Reinventar a psicanálise

Betty B. Fuks

Psicanalista; professora da PUC-Rio e Universidade Veiga de Almeida (UVA-RJ). betty.fuks@gmail.com

Lacan e a formação do psicanalista, organizado por Marco Antonio Coutinho Jorge. Rio de Janeiro: Contra Capa, 2006, 290 p.

Ao final da redação de Totem e tabu, Freud se pergunta sobre os modos pelos quais uma herança arcaica — os traços de memória arrastados pelo fluxo caudaloso do tempo e perdidos entre as ruínas dos séculos —, é transmitida de uma geração à outra. Ao encontrar a resposta em Goethe ("Aquilo que herdastes de teus pais, conquista-o para fazê-lo seu"), interpreta o verbo ‘conquistar’ ao pé da letra: despertado por um acontecimento atual, o legado da geração antecedente, sofre um processo de re-atualização, isto é, é reescrito e re-significado pela geração procedente. Sobre a autoridade da literatura, Freud concebe um imprevisível princípio de transmissibilidade que não o da natureza: o princípio de operação recorrente. Trata-se de uma operação de retorno a um ponto de origem que, paradoxalmente, originará uma outra montagem da narrativa oral, a história que sustenta e leva a termo a transmissão.

A idéia de que a transmissão da cultura é efeito de uma temporalidade complexa que envolve a reescrita do passado no presente com vistas ao devir, leva Lacan a propor o princípio de operação recorrente à transmissão da psicanálise. Cada analista precisa reinventar, a partir do que conseguiu retirar do fato de ter sido analisando por algum tempo, o modo pelo qual a psicanálise pode durar. ‘Reinventar’ designa o movimento de retorno à origem para saltar em direção ao futuro. Assim, depois de Lacan, o devir da psicanálise passa a ser garantido pela formação analítica, desde que esta se faça conforme os princípios da descoberta freudiana.

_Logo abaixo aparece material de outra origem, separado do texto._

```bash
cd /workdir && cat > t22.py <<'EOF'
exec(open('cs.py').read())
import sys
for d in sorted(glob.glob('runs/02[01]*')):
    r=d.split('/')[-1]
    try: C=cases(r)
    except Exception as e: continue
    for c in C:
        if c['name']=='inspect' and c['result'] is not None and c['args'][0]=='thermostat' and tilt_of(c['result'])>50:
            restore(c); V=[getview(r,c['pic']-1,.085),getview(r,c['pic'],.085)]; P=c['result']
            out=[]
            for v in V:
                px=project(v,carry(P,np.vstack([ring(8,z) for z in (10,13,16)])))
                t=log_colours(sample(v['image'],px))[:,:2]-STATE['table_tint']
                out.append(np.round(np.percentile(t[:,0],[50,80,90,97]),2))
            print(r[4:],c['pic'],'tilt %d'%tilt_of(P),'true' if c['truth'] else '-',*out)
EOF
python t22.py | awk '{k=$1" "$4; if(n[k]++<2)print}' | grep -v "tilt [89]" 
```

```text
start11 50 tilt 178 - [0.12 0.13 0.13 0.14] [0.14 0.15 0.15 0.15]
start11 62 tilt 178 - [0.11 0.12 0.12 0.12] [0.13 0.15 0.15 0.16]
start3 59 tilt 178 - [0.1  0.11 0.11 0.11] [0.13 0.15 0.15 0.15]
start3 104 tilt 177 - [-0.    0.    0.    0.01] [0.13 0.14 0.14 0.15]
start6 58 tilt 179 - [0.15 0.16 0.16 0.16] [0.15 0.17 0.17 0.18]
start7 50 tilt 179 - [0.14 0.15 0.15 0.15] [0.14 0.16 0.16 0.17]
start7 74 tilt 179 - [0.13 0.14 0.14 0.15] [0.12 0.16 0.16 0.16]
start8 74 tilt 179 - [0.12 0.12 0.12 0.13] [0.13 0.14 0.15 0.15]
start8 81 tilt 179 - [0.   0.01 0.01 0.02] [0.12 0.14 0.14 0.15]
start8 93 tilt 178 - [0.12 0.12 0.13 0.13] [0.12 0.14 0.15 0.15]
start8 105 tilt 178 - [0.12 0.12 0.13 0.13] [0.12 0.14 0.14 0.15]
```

Marco Antonio Coutinho Jorge, conhecido por sua luta permanente em transmitir o legado freudiano, lança esta coletânea de textos. Deve-se reconhecer que, em meio à confusão instalada pela busca de regulamentação da prática psicanalítica, um livro-testemunho da história antiga e recente da especificidade da experiência analítica e que inclui investigações sobre o tripé clássico da formação do analista — análise pessoal, ensino teórico e supervisão clínica — merece saudações. Sobretudo porque o organizador, na escolha dos textos, partiu do princípio de que Lacan não rompeu, em nenhum momento, com o tripé que sustenta a formação, "mas deu a ele maior consistência, ao promover intervenções radicais em cada um de seus segmentos" (p.9).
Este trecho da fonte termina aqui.